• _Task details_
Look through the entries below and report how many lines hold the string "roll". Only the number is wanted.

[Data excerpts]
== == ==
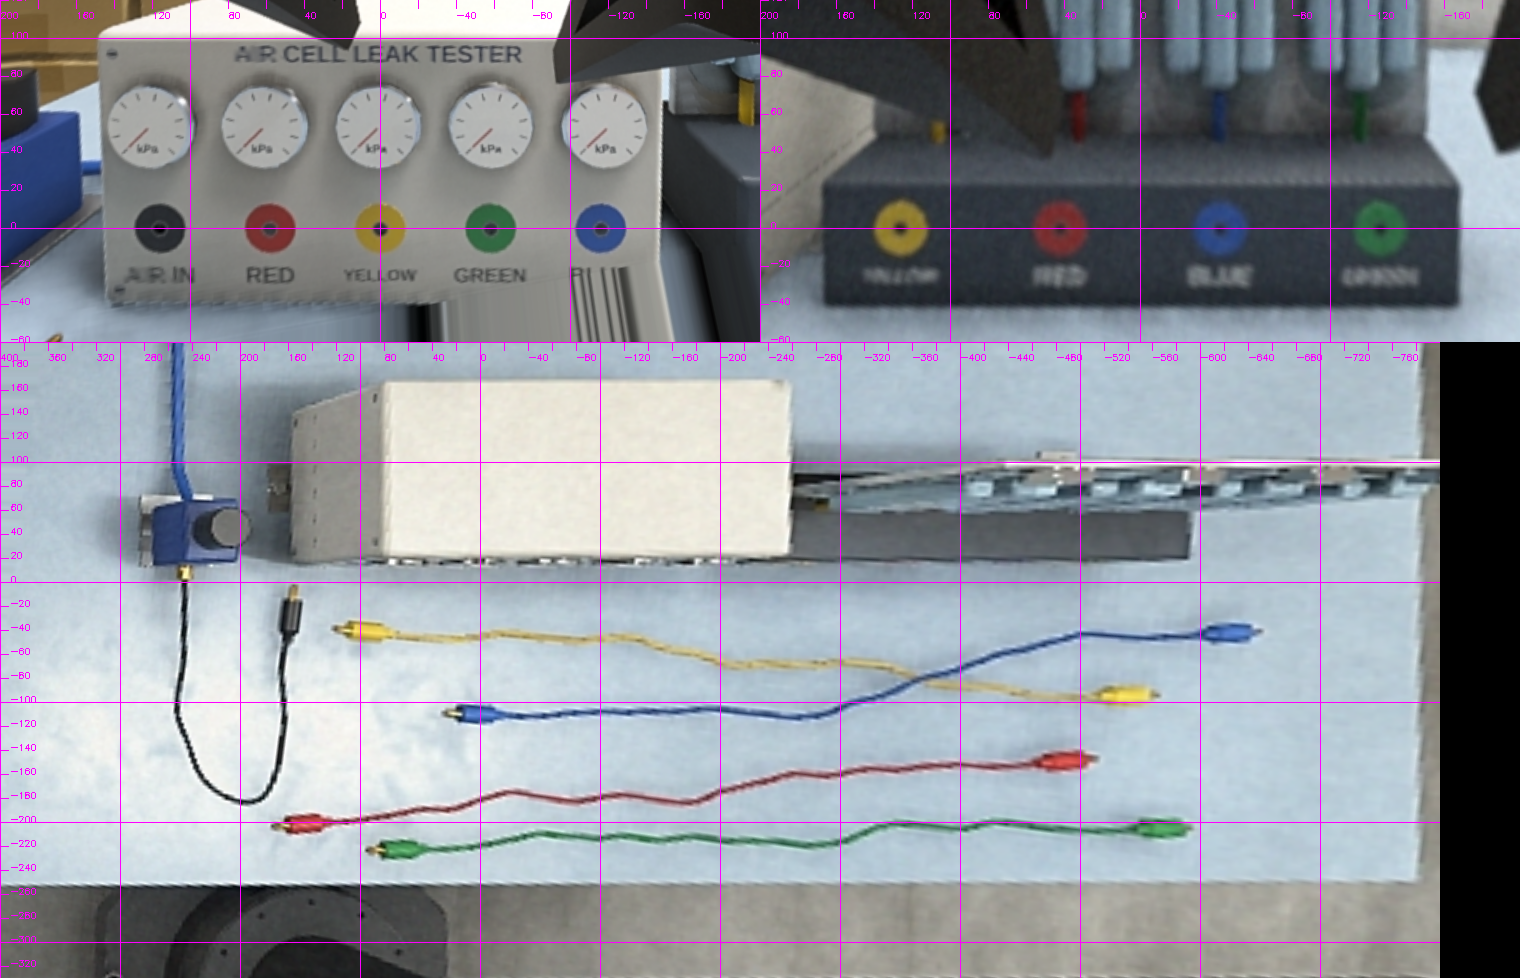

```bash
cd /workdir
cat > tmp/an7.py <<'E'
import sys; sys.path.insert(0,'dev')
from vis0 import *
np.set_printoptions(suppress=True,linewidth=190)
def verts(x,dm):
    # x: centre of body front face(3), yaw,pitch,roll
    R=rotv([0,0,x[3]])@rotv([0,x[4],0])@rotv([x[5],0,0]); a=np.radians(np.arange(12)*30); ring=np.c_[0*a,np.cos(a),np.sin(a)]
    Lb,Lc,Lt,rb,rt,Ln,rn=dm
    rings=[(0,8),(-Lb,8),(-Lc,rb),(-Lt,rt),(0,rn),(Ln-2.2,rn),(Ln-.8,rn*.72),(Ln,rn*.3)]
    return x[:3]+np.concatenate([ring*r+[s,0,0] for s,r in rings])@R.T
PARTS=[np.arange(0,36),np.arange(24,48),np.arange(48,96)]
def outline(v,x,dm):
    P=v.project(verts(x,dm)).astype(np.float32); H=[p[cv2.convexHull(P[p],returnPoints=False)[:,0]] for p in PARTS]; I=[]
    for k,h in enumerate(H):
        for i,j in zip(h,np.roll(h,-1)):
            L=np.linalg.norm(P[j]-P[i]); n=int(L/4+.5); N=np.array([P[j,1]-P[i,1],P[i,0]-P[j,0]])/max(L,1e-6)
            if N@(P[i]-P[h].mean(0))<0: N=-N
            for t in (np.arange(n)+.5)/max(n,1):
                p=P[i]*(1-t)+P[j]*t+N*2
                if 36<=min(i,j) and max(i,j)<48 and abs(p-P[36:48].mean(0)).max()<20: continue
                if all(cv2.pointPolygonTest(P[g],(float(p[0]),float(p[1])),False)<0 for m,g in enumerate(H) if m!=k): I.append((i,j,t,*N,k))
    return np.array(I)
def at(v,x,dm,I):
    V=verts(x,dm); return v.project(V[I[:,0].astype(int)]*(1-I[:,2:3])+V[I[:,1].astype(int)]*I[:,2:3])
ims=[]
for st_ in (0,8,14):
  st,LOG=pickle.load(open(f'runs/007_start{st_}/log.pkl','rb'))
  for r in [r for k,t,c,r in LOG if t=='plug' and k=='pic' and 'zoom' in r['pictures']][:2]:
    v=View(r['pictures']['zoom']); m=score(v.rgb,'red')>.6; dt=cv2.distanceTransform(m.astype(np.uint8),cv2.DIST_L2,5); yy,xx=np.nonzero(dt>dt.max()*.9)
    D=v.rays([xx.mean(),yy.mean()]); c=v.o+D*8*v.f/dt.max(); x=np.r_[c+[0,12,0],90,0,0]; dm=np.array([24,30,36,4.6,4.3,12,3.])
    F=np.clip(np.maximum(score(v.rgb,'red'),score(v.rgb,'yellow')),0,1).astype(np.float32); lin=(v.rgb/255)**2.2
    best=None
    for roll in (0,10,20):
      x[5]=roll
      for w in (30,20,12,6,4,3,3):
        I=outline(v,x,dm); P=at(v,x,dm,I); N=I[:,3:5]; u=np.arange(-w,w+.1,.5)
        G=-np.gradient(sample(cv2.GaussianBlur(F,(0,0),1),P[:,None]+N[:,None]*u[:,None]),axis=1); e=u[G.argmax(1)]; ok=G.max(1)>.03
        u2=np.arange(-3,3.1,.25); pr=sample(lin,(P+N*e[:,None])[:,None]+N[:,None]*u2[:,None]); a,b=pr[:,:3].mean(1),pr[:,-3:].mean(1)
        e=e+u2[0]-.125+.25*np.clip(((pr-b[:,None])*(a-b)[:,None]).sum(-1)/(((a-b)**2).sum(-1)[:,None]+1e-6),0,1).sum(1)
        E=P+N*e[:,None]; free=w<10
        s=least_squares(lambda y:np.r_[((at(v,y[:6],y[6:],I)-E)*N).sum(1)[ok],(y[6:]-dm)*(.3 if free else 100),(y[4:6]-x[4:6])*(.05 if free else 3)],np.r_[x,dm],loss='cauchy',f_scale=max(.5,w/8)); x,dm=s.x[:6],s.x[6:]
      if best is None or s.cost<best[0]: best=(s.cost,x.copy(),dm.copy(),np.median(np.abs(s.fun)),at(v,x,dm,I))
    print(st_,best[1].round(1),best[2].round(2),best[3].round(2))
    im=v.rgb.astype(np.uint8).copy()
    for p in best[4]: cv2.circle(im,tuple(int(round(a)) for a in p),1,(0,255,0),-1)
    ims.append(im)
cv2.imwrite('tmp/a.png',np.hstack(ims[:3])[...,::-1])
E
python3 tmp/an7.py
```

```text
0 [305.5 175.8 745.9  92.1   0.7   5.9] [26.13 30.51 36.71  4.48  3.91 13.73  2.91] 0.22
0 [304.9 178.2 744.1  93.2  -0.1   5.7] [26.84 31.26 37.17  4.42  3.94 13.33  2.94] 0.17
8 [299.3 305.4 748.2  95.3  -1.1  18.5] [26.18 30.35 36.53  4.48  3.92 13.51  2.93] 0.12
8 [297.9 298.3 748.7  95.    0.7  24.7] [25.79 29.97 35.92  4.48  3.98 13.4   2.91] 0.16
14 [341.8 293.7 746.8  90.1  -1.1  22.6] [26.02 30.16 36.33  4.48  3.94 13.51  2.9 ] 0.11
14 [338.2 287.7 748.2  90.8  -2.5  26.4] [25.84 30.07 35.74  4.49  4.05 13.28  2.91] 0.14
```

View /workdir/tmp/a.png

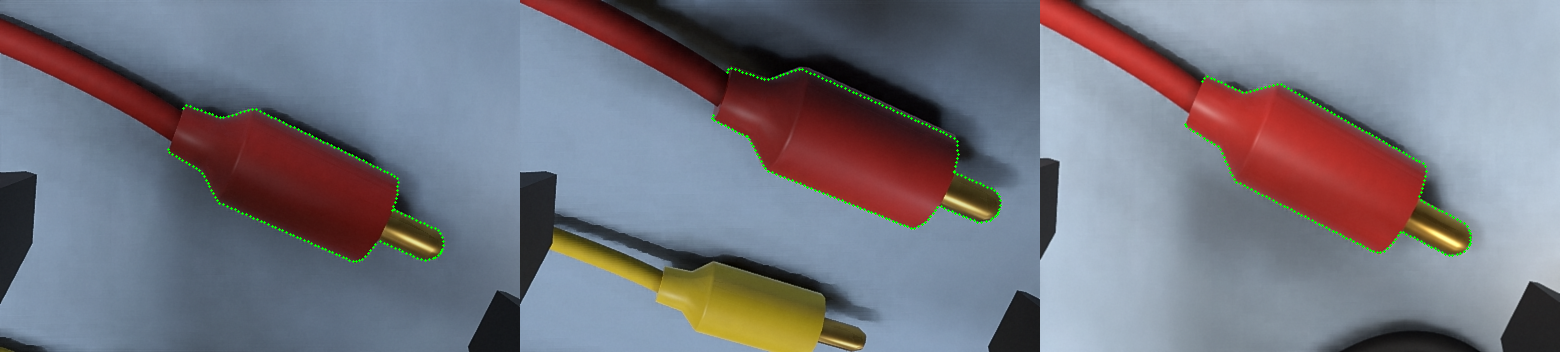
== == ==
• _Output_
4